On the other, thoughts do not have to be logically bound with the thinker as if the existence of thoughts necessarily required the use of thoughts by a subject. Granted, every act of thinking, including measurement operations, requires someone or something to think. However, it does not imply that there are no thoughts outside of using these thoughts or grasping thoughts, as Frege (1984) would say. If we can say that we share the same thoughts, then they are logically independent of the subjects who exercise them. To compare it to a measurement, we can use a ruler differently, but the way the ruler identifies the length is fixed outside the context of its use.

And yet, it does not imply that the issue of grasping thoughts is uninteresting. However, it is not the issue I directly cover in the book.

As for the second question, indeed, we do use images for cognitive purposes. However, I am not holding that every act of using images in thinking is cognitive. That would be a too far-fetched statement. Sometimes we are exercising thoughts just for the mere pleasure of thinking. If I think about my wife, I am not learning anything new about her. I am just evoking her mental image.

Now, every compelling theory of imagistic thinking should be able to explain cognitive and non-cognitive acts of using images. In the book, I am focusing mostly on the cognitive uses of images, but I have never said that they are the only ones. Moreover, I explicitly hold that every theory of imagistic thinking has to address the irreplaceable role of images, e.g., why I am evoking a mental image of my wife and not recalling an extended verbal description of her.

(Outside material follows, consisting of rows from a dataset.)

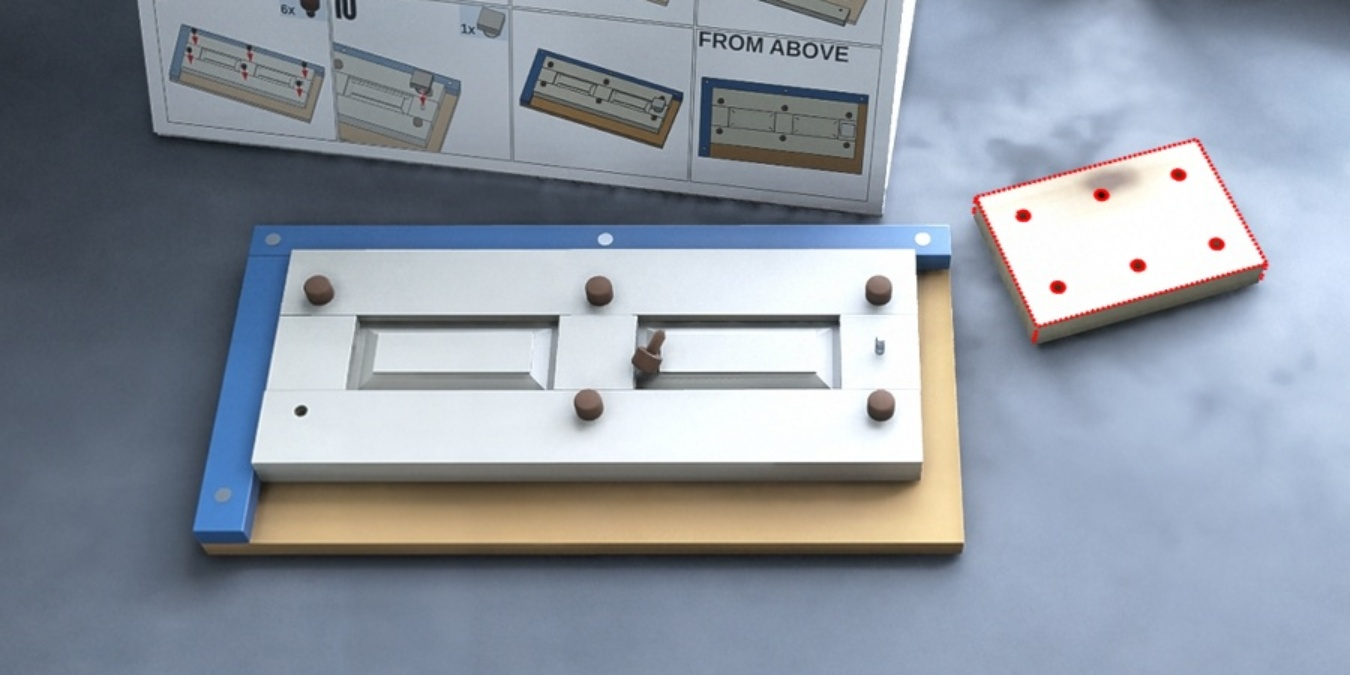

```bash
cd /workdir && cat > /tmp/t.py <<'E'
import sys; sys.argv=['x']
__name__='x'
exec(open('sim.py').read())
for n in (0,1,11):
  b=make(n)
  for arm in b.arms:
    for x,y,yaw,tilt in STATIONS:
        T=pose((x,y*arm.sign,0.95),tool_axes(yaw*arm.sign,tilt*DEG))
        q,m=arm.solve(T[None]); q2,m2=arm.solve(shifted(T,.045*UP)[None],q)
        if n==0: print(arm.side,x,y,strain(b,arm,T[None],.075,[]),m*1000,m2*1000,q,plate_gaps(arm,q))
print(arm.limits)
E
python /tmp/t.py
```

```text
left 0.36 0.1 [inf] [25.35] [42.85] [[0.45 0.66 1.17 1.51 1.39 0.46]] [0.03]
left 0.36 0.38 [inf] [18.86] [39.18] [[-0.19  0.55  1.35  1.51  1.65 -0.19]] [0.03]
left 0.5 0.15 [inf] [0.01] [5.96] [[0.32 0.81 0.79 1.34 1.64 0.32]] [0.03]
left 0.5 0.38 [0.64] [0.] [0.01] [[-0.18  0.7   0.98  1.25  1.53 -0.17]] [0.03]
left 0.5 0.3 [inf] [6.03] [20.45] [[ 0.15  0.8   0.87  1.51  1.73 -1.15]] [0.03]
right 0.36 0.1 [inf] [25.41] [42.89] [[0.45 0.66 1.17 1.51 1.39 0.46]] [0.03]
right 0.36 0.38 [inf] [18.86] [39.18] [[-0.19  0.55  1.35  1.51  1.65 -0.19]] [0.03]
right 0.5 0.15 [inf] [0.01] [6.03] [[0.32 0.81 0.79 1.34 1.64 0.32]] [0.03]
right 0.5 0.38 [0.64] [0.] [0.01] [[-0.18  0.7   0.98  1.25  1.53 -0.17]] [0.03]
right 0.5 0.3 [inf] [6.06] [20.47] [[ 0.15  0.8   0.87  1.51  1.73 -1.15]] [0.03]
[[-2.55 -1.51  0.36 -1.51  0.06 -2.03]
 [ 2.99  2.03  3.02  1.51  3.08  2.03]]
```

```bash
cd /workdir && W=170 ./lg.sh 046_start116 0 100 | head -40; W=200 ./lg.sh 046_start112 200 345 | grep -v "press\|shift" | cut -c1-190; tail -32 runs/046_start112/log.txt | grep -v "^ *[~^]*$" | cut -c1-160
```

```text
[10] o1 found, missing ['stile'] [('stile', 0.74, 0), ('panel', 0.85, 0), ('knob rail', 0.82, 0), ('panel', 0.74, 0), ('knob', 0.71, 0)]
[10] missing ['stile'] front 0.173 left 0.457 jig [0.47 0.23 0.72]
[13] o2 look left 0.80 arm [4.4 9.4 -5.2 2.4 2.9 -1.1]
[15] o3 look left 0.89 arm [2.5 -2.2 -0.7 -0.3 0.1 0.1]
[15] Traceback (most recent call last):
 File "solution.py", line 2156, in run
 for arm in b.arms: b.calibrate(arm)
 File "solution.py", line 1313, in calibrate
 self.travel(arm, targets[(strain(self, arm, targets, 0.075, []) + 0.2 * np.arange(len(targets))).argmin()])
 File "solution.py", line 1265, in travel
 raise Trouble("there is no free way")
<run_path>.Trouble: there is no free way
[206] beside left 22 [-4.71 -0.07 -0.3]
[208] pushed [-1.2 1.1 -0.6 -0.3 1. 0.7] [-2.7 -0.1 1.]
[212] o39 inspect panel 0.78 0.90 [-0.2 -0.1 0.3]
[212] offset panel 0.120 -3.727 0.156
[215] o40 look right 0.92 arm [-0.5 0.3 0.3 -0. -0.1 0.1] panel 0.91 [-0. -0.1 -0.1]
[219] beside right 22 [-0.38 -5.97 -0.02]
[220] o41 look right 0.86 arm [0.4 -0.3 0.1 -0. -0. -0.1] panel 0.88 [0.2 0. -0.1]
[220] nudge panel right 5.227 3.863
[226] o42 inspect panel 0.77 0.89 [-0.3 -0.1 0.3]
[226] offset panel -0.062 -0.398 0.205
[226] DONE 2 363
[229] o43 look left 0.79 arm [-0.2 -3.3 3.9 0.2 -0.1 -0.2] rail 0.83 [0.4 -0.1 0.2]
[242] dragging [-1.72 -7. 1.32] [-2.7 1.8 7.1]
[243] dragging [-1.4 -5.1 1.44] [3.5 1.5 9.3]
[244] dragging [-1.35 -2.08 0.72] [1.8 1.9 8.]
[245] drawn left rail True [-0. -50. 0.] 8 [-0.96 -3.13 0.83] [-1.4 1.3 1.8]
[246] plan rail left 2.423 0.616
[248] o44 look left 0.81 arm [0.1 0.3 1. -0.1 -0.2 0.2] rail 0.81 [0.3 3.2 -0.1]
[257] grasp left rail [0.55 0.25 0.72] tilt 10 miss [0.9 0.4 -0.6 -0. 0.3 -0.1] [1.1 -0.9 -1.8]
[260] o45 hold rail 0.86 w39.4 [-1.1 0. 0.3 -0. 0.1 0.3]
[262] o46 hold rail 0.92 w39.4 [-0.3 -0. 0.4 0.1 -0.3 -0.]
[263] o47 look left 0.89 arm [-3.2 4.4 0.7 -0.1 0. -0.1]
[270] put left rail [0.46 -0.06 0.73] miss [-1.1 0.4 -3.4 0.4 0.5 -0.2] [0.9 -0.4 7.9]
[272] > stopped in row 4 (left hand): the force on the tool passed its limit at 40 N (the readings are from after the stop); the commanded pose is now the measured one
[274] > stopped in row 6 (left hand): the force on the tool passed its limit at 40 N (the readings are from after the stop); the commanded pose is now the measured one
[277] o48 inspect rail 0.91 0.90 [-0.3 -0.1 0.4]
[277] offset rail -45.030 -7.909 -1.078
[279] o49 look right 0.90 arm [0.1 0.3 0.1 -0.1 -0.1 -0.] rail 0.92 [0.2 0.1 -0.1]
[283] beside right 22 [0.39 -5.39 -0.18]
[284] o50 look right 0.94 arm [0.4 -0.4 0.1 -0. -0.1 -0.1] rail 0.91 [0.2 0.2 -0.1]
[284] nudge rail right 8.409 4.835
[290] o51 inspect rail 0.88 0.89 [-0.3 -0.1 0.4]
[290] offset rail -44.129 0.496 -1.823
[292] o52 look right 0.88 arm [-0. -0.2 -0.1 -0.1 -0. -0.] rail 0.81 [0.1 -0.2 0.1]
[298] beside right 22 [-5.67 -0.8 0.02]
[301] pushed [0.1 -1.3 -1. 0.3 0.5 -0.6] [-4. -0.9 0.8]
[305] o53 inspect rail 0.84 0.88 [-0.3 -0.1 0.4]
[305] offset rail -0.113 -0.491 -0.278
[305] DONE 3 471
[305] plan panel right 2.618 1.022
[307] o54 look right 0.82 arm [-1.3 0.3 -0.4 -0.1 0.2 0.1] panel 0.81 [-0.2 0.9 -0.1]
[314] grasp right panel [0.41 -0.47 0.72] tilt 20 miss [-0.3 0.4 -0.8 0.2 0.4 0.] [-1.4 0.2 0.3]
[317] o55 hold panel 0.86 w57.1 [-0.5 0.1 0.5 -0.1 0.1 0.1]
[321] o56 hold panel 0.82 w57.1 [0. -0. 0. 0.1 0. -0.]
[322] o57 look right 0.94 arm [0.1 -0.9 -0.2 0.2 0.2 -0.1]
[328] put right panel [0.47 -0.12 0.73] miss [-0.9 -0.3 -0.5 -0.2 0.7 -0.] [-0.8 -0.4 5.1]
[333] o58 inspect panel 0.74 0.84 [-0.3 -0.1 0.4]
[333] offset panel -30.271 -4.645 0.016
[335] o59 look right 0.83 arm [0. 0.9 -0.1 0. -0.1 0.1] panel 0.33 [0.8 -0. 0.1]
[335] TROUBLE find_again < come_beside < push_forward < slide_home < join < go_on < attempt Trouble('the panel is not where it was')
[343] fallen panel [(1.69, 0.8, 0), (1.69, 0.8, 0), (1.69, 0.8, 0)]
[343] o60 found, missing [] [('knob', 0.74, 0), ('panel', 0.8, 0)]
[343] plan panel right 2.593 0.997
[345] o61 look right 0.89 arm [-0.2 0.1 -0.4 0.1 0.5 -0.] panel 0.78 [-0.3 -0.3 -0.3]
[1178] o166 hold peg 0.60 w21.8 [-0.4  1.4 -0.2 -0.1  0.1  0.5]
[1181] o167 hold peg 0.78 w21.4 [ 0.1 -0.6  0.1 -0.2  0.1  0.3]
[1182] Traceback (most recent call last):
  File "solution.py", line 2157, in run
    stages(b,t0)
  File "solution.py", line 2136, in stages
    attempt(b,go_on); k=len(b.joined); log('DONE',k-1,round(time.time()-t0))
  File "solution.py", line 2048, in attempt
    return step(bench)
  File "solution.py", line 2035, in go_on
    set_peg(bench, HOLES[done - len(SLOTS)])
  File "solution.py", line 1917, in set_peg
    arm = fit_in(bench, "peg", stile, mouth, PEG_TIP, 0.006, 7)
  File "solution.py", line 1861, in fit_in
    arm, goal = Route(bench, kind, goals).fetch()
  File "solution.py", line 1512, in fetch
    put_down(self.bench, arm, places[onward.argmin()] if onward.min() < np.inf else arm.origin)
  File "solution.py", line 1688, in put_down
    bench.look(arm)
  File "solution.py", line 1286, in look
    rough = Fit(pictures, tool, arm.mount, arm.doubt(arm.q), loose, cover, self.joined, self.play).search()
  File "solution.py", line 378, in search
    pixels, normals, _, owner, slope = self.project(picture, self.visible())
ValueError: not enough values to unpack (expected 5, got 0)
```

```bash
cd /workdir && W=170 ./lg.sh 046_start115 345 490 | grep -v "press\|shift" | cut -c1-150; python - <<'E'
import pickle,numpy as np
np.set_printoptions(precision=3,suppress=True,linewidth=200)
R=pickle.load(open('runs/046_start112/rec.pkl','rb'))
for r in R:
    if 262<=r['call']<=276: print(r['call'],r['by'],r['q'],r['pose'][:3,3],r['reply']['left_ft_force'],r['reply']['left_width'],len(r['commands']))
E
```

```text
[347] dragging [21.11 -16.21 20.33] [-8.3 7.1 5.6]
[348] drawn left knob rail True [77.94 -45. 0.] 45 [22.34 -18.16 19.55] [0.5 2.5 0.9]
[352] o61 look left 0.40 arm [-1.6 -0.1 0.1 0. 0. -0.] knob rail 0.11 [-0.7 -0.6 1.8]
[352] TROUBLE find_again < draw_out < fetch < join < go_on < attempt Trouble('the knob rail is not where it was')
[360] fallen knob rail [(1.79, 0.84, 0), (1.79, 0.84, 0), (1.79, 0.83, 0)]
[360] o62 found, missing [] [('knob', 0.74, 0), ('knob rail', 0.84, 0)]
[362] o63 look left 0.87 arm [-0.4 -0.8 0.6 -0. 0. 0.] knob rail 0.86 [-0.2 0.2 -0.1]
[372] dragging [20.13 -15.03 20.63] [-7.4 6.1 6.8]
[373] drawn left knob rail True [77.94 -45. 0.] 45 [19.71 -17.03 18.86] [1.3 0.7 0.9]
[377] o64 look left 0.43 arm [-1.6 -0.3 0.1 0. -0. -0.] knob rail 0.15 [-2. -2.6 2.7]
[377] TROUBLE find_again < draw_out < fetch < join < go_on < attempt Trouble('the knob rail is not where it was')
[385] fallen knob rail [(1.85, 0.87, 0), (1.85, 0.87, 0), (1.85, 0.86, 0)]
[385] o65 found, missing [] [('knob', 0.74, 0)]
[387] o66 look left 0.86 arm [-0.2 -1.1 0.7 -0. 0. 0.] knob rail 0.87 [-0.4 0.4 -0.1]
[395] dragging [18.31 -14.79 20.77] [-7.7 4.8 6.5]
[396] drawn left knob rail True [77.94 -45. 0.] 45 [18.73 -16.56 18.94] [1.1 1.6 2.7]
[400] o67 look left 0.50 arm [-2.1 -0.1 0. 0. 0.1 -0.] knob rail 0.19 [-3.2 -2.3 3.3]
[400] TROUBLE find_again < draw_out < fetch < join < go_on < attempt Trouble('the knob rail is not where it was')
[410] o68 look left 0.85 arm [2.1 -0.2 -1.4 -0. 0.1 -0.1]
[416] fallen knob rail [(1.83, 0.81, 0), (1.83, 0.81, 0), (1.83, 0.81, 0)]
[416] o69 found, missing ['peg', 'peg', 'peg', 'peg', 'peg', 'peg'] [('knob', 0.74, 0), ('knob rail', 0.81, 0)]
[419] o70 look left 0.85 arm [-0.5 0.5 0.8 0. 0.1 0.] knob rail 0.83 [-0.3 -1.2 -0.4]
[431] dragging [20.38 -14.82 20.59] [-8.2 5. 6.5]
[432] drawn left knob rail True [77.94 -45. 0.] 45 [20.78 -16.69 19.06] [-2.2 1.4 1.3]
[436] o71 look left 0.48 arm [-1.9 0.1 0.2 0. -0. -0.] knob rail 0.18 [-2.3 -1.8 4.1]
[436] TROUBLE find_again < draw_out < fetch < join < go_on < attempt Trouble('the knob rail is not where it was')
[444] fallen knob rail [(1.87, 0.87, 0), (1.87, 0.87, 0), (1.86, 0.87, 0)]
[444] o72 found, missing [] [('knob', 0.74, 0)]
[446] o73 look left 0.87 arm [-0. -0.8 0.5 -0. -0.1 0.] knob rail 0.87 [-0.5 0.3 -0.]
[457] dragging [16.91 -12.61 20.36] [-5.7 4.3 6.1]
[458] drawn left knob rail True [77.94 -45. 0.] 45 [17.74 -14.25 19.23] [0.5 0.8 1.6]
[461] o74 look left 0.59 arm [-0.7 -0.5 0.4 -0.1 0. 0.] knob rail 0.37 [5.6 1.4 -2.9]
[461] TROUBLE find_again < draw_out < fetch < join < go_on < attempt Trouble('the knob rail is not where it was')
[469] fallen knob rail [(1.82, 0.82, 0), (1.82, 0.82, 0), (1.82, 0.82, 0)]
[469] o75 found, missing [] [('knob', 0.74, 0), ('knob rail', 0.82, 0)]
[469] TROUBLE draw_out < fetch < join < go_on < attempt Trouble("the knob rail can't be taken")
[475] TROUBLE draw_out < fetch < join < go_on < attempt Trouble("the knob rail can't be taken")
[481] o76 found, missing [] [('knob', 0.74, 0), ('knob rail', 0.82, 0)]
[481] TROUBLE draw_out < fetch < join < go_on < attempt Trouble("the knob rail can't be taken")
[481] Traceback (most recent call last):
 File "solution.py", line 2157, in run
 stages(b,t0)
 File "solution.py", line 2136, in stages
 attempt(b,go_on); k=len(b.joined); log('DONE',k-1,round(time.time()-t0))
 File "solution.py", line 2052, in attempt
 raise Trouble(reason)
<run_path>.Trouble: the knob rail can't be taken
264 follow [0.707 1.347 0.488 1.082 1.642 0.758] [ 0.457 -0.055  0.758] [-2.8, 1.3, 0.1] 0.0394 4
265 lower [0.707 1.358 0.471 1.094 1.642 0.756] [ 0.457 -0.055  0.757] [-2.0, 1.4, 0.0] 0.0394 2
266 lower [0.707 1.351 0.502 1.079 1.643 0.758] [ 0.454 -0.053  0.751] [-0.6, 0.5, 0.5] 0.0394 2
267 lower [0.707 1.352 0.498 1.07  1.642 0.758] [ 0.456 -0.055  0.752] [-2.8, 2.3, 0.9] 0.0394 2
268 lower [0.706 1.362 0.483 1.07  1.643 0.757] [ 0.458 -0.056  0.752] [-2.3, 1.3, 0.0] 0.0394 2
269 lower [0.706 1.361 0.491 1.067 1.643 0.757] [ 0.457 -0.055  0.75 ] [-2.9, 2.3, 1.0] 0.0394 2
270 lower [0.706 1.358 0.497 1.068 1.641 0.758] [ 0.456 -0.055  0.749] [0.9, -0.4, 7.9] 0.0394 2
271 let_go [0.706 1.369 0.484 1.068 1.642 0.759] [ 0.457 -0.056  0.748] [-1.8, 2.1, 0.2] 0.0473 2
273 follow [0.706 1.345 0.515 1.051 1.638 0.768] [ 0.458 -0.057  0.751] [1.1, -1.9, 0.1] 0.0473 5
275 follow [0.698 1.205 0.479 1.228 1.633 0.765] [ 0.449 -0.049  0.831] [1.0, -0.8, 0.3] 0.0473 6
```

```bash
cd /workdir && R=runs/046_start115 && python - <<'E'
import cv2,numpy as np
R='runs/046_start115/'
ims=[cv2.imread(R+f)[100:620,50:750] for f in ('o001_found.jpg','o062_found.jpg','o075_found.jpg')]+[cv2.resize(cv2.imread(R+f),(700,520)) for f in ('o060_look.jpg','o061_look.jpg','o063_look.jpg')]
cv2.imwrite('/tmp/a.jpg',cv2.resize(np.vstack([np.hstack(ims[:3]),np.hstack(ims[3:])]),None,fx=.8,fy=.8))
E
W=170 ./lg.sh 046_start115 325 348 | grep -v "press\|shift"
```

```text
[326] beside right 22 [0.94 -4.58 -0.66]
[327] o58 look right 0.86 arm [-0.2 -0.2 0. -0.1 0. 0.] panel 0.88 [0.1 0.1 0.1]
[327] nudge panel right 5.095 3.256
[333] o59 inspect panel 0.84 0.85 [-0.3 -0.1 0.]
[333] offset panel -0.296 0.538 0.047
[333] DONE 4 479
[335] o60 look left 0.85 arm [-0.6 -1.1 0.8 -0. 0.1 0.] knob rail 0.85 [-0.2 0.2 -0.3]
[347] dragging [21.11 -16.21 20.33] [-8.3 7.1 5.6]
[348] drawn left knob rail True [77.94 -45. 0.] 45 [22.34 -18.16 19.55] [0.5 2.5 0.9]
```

Can the measurement-theoretic framework include non-cognitive acts of using images in thinking? I see no reason why not. According to the 2-dimensional model of iconic reference, images offer us a direct link to the represented object. When I form a mental image of my wife, I directly refer to her. In the Wollheimian sense, I see-in my wife in the image. In contrast to Wollheim (1987), however, I am not holding that the seeing-in relation is primitive and analysable. In the book, I argue that this relation can be understood in terms of recognition-based identification. I claim that recognition-based identification is a kind of reference, different from demonstratives and descriptions, that enables us to localize the objects of our beliefs. In a sense, my wife is present in my mental image of her, just like temperature is present in the number 20 on a thermometer. Having my wife present in my mind seems valuable even though not cognitively fruitful.


References:

Frege, G. (1984). Thoughts, translated by P. Geach and R. Stoothoff. In B. McGuinness (Eds.), Collected Papers on Mathematics, Logic, and Philosophy (pp. 351–372). Oxford: Basil Blackwell.

Wollheim, R. (1987). Painting as an Art. New Jersey: Princeton University Press.